As Nick Szabo wrote, a monetary good must have “unpredictable costs”. In other words, the good cannot be abundant, easy to obtain, or simple to produce in quantity. Perhaps scarcity is the main attribute of a store of value as it taps into the innate human desire to collect and collect something that is rare. Scarcity is the source of the original store of value. And if scarcity is important for a monetary good, why does our fiat money perform so poorly on the “scarcity” criterion?
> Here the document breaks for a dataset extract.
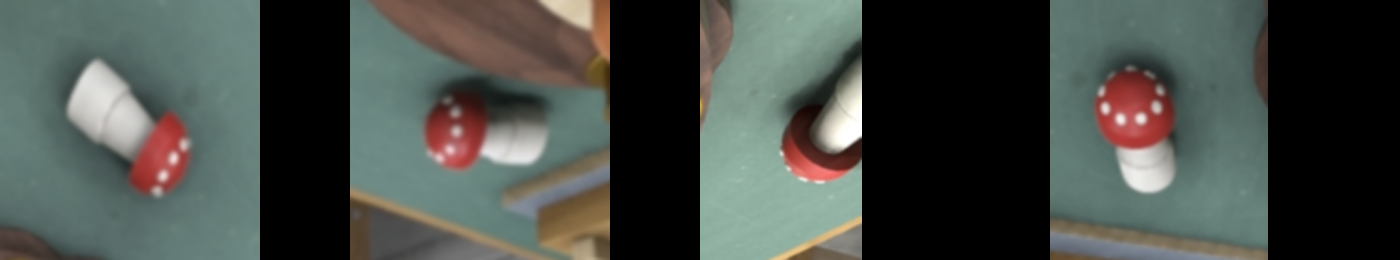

The answer is that when the backing of gold was broken in the 1970s, money lost its connection to reality. This means that it is no longer necessary to work to mine gold and issue paper money. Now, to issue paper money, just click a button on the computer keyboard. Or, as Neel Kashkari, governor of the Central Bank of Minneapolis, says: “there is an infinite amount of money in the Fed”.

If the value of something comes from its scarcity, we might think that a representation of its value can be found in dividing that good by its stock to be produced (the amount of that thing that can be produced in a given amount of time). This is the principle that guides the stock-to-flow model of Bitcoin pricing proposed by PlanB inclusive. Now, if the amount of fiat money the Fed owns is infinite, then the value of fiat money tends to zero, since anything divided by infinity has a value of zero.

Note that if something is divided by infinity, I don't even need to know the value of that something to know that it is zero

In practice, what does this “infinite” amount of money that the Fed has and has injected into the economy since the beginning of the pandemic mean?

To answer this question, the image below shows the total assets of the main Central Banks in the world. These assets are bought with the money printed by these BCs, so they are a good representation of the amount of money being printed and put into the financial system. With the exception of the Chinese central bank (which has data as reliable as Chinese data), the main central banks have jumped in the amount of assets between 2020–2021. The balance sheets of the main central banks more than multiplied several times, for example the balance sheet of the Fed, which went from $1 trillion to $8 trillion of assets, while the ECB (European Central Bank) went from $1.5 trillion to over $9 trillion. In fact, of these, the most “responsible” was the Chinese Central Bank, which “only” went from $1.5 trillion to $5.9 trillion, a multiplication of ~4x. In other words, there are now at least 5x more money in circulation than there was 15 years ago, which means that this form of money cannot be considered scarce, quite the opposite.